The one time we were actually accosted, by a spreading middle-aged man who looked as if he had little more left to fear from the threat of mongrelization, Teresa let loose with such a torrent of invective — something about Christ on the cross, gonads, and a meat hook — that even I wanted to turn and run. At her yells, the man backed away, arms in the air. We walked away from the spot, mock-casual. I was stunned into silence, until Teresa giggled.
“Where on earth did you learn how to do that?”
“My mother used to be a nun,” she explained.
But she was an innocent. She could have crawled up underneath the Pope’s cassock and I still would have thought so. We didn’t touch. She was frightened of me. I thought I knew why. But I didn’t, and it took me weeks to realize. I was beyond her, a star in the inverted punch bowl of her firmament. My name appeared in Glimmer Room advertisements in the newspaper. Lots of people in town knew who I was and even heard me play. Most of all, I was a real musician, reading notes and everything, able to play, after one listen, songs just the way they appeared on the radio.
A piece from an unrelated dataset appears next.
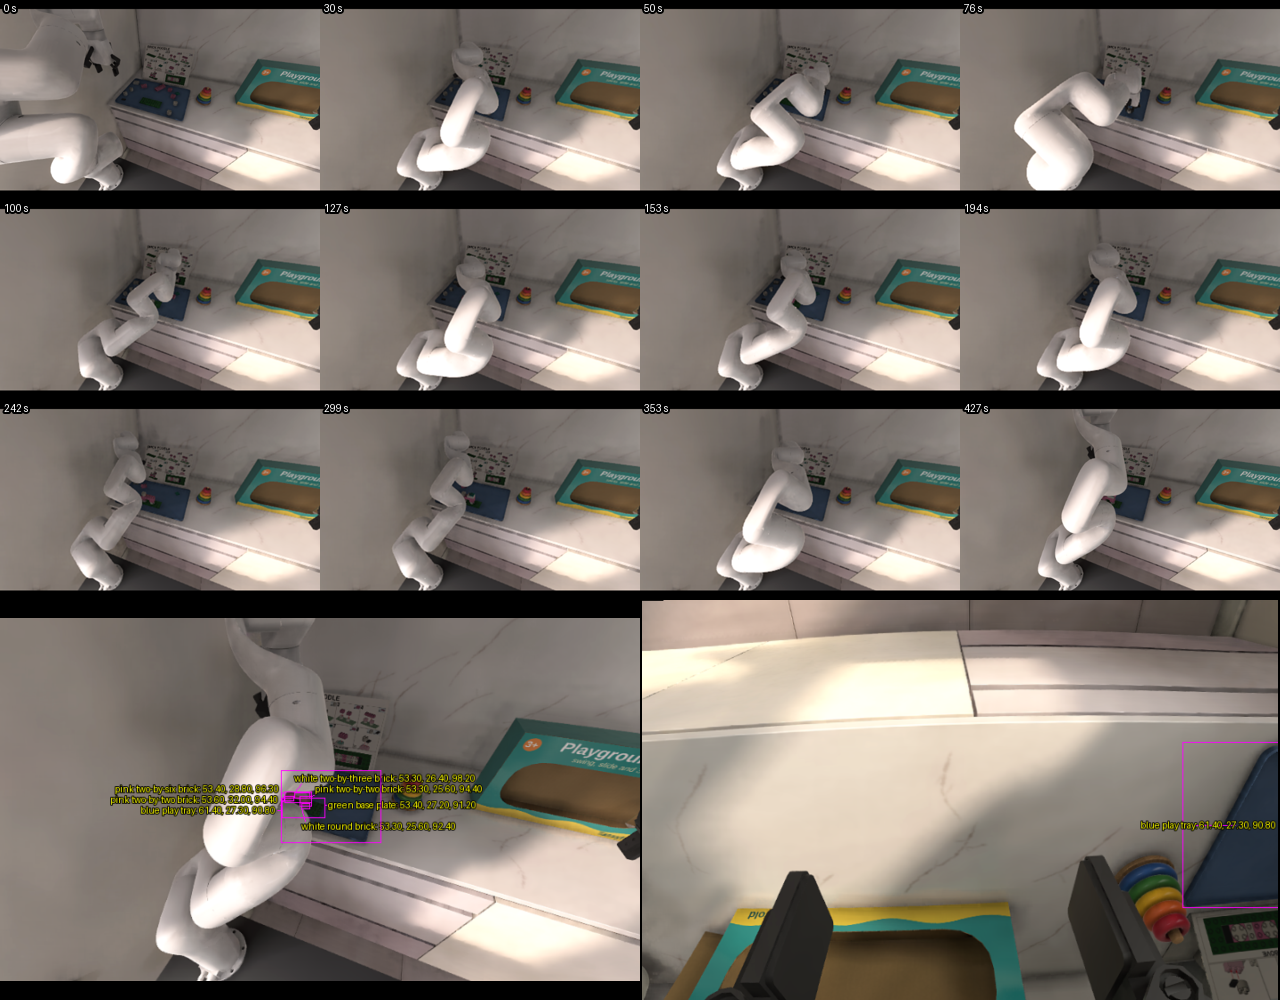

Terrie couldn’t read music. But she was as musical a person as I’ve ever met. She listened to the lightest three-minute chart climber with an ache most people reserve for thoughts of their own death. One diminished chord in the right place could crack her ribs open and force her soul into the air. Music seeped up through the ground into her feet. Deprived for any length of time, she grew listless. Even the most insipid trip from tonic to dominant and back home could perk her up again.
She sucked every calorie out of a song. God knows, she had to get her nutrition somewhere. She lived off chord changes and the fumes from her candy factory. She cooked for me at her apartment on weekends, spending all Sunday with the kitchen radio on, whipping up heavy cream soups or seafood pastas. She made a linguini with white clam sauce like they served in Atlantis before it went under. Then she’d sit down at the shaky brown cardboard card table across from me, a candle between us, my plate heaped high, and hers with a sprig or two that she’d play air hockey with until it vaporized.
Each time I visited her, I had to get used to the smell all over again. The scent of saltwater taffy, all the confections she made on the assembly line, clung to her furniture and walls. When the concentrated sweetness choked me, I’d push for another walk along the freezing boardwalk. We took long rides in her Dodge, down to Cape May and up to Asbury Park. We used the car as a mobile radio platform. The Dodge had an AM with five plastic Chiclet stumps that, when shoved hard, forced the dial’s red plastic needle to jump to the five main frequencies of her pleasure. She loved to hold the steering wheel with her right hand while reaching over — cross-handed, as in some tricky Scarlatti sonata — to find the perfect sound track for any given stretch of road: C and W, R and R, R & B, or, most frequently, decades-old smoky jazz. She could listen to anything soulful and find it good. And in her clear, if fragile, voice, she could make the most derivative tune please me.